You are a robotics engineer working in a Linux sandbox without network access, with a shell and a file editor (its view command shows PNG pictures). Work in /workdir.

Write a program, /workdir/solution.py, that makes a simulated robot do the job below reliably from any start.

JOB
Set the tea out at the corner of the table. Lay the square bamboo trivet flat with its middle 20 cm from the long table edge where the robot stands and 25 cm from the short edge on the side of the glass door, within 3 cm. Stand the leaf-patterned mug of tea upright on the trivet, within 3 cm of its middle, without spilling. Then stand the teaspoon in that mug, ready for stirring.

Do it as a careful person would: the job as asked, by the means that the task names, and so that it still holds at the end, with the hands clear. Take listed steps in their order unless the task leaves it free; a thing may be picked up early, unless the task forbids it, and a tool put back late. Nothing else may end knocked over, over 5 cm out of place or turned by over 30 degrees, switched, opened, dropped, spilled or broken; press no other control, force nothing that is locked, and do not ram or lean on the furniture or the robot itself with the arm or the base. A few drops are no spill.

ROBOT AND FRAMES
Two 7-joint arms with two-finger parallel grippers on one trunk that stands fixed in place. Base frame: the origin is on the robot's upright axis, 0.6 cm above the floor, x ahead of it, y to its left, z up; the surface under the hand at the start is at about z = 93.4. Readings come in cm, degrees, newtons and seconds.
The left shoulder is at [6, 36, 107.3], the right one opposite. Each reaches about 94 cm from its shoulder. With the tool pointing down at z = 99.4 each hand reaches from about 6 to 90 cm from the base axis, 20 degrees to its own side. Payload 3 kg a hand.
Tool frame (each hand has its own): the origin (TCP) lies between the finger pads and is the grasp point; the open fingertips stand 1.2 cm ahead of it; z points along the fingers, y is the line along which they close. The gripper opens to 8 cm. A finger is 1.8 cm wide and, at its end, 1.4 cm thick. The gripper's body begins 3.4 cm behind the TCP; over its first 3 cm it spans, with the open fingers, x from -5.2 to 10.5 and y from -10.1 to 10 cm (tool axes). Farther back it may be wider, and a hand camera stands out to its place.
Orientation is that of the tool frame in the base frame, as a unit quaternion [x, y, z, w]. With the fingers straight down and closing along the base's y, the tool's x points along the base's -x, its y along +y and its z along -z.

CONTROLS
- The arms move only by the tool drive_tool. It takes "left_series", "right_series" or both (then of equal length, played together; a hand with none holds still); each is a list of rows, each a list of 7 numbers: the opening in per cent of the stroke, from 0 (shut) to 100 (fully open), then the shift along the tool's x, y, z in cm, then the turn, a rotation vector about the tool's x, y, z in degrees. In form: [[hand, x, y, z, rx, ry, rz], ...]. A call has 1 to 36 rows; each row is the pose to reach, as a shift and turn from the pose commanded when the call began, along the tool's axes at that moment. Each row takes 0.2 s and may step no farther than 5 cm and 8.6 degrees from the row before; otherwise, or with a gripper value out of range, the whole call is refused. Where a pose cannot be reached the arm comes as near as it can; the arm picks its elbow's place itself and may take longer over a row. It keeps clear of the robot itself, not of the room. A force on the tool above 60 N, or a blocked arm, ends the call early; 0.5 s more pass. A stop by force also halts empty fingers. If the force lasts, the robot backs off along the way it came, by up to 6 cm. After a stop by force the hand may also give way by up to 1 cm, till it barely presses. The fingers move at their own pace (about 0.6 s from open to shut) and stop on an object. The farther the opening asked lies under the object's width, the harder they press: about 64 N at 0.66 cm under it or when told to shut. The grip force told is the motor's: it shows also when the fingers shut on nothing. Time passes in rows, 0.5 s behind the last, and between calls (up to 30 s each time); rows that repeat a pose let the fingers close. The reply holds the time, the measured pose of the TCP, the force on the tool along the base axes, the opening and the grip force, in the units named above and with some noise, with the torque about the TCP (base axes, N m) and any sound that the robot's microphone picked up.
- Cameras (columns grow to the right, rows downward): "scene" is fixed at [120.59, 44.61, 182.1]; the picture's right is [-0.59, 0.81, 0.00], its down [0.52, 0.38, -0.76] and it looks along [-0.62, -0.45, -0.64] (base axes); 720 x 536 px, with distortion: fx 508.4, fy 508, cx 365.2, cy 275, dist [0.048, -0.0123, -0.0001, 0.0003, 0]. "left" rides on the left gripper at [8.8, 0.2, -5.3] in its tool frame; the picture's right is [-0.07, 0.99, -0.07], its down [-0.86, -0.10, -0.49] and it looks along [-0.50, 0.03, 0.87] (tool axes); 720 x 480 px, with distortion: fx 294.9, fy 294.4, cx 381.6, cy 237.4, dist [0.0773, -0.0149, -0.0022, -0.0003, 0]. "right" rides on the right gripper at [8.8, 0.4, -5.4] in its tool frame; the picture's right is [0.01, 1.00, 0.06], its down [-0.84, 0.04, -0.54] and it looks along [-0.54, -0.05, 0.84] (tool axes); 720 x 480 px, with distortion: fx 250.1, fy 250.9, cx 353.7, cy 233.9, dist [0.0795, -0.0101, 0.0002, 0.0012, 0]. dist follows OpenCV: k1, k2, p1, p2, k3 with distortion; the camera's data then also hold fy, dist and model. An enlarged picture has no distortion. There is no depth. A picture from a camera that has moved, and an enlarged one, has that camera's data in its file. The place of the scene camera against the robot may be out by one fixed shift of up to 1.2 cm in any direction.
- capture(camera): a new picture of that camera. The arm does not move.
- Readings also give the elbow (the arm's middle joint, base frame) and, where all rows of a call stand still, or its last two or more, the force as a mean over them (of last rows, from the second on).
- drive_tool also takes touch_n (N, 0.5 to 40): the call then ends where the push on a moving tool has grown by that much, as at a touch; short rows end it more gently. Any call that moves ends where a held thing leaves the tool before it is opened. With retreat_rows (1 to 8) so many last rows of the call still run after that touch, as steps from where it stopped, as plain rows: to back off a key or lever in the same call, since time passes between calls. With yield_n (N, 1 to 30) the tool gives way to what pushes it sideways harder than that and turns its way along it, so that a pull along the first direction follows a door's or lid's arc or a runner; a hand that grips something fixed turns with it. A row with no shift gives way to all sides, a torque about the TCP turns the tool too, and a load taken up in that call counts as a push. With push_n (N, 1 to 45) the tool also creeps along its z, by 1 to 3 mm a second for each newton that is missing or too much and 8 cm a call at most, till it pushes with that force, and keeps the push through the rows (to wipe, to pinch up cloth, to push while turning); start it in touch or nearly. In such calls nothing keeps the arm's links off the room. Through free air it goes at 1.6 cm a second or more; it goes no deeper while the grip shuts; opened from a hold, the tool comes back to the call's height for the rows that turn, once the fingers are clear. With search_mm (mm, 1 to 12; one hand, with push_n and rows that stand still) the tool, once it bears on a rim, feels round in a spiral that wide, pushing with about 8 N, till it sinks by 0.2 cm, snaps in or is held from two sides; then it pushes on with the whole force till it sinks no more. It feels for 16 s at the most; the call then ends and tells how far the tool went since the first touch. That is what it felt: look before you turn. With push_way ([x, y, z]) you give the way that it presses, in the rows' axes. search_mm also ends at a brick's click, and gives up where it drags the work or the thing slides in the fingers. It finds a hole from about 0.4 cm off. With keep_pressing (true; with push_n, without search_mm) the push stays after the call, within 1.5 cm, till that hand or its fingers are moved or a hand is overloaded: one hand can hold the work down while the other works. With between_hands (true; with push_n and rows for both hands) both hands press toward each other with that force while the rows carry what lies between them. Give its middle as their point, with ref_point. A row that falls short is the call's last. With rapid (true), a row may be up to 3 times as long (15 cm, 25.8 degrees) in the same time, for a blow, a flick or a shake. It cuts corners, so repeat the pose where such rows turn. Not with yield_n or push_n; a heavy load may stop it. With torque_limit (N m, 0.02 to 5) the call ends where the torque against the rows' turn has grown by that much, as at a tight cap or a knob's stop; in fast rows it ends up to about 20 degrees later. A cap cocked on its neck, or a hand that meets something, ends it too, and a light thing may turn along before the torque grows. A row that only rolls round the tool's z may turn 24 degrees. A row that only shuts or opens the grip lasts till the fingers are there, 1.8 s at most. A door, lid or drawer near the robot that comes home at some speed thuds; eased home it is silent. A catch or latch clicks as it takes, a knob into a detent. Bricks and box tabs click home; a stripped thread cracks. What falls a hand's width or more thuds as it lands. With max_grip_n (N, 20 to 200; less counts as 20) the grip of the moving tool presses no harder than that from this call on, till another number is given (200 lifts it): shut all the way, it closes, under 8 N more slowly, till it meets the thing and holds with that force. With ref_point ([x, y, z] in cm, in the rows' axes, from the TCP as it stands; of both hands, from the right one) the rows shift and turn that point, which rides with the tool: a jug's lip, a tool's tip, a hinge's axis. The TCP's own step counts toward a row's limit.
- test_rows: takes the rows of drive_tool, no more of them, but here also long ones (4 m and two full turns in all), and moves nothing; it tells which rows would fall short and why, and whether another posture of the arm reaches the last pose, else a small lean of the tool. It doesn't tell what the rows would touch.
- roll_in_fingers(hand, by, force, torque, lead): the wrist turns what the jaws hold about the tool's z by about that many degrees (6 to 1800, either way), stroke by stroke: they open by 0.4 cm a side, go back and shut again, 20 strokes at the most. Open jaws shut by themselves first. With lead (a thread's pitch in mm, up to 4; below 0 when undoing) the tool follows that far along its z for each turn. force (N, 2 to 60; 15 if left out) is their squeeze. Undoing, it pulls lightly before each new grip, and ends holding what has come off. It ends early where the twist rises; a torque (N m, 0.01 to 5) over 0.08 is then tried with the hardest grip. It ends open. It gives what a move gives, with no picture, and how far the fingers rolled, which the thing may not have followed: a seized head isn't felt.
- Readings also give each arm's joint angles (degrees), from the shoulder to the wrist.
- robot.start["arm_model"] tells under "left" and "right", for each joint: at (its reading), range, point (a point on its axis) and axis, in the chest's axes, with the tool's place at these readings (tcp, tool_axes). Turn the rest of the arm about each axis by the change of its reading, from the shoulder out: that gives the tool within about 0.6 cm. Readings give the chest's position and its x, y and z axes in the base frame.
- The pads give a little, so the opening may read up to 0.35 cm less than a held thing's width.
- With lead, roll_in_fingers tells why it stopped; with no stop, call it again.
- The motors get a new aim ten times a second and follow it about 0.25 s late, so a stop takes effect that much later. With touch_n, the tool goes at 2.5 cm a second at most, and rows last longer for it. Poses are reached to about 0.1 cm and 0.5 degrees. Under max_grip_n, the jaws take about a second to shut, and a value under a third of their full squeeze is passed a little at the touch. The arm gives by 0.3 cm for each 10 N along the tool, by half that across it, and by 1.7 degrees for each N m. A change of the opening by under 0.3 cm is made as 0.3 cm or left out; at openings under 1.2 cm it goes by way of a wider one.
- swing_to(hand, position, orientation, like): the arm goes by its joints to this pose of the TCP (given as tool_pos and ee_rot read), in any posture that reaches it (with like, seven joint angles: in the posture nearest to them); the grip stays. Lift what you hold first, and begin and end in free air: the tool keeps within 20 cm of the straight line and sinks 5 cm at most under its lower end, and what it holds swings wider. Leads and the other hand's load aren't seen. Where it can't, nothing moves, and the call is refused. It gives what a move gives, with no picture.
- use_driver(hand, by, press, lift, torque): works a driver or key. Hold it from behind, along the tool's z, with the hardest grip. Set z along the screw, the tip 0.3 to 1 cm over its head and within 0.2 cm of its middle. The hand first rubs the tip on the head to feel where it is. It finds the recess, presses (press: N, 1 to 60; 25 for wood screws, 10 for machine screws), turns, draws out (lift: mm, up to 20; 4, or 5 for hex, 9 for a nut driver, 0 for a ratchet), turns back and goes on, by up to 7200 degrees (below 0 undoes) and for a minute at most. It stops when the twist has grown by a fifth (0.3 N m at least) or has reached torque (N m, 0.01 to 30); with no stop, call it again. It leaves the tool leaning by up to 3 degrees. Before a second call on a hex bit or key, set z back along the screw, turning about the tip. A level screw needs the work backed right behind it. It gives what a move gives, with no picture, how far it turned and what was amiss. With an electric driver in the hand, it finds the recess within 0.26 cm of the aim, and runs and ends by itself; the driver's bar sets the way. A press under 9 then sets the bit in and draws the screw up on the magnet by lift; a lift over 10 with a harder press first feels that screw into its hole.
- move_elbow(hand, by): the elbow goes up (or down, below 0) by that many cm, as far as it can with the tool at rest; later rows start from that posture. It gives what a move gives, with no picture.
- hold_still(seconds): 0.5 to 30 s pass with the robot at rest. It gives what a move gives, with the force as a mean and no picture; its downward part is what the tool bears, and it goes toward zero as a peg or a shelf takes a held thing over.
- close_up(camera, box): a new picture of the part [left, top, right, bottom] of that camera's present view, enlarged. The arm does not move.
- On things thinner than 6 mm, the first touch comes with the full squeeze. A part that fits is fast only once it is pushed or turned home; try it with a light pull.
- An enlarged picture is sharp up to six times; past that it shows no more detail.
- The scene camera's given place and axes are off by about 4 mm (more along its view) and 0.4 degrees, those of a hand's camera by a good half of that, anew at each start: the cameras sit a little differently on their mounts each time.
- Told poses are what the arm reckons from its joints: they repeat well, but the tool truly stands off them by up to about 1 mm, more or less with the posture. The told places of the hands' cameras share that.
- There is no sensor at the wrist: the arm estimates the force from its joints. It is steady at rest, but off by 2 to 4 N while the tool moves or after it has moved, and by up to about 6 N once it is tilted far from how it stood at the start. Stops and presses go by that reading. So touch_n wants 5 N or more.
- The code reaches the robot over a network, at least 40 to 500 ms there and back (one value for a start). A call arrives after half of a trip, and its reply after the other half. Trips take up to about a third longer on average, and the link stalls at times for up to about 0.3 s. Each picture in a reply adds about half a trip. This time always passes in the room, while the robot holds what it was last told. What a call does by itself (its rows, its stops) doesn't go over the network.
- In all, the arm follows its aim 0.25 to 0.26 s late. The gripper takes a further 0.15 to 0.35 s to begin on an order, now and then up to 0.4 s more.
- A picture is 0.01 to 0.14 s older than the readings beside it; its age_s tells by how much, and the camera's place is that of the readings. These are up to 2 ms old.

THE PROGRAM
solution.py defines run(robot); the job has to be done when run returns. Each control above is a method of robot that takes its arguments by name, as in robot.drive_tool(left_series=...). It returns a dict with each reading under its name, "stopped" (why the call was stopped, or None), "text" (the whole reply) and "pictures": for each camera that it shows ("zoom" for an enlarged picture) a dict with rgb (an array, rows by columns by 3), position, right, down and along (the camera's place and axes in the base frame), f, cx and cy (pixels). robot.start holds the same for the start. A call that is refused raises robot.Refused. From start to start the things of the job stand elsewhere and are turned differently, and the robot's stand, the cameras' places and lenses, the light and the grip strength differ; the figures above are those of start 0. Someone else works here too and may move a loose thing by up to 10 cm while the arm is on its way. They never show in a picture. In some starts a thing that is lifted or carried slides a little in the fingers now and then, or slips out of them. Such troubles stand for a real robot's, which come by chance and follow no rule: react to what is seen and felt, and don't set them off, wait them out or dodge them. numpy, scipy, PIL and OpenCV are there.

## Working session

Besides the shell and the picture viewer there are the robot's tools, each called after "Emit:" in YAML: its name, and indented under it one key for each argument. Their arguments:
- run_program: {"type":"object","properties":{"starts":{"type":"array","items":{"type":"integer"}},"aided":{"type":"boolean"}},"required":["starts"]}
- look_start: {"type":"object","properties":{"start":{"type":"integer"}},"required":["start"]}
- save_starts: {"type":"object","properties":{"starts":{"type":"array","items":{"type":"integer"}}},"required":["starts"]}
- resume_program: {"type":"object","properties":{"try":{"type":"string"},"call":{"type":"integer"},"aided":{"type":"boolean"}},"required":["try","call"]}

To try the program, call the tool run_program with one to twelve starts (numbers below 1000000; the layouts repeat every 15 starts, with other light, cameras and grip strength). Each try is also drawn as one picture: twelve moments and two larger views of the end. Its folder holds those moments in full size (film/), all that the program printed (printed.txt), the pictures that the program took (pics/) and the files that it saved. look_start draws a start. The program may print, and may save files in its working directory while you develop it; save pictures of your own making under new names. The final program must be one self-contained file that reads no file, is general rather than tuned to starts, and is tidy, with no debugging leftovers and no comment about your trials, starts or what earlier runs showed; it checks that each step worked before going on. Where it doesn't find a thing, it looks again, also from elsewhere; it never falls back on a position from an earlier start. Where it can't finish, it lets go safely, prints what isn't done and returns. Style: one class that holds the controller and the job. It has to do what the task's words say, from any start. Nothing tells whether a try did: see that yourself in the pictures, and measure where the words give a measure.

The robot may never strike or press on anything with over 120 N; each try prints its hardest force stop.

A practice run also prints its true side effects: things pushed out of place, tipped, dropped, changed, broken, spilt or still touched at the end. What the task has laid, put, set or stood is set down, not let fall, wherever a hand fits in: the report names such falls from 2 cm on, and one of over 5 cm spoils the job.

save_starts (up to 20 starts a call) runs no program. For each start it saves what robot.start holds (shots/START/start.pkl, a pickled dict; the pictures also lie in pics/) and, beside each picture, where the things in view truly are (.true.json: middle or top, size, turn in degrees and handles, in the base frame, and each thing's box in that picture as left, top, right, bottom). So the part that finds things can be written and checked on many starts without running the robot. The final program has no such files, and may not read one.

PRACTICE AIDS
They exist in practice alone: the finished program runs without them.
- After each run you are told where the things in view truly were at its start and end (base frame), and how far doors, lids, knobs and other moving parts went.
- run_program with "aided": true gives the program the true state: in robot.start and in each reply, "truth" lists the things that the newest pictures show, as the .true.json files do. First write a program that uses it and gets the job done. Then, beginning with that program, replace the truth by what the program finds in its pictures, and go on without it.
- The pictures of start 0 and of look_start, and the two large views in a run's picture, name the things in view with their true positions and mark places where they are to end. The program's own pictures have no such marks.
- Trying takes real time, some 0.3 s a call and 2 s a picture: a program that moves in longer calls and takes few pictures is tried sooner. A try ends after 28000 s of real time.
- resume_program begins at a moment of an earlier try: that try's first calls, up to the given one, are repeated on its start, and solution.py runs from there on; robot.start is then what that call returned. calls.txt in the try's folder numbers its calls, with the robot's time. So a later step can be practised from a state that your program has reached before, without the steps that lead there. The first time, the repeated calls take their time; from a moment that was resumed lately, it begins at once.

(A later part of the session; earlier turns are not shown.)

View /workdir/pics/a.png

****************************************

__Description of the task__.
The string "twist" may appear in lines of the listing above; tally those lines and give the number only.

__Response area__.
2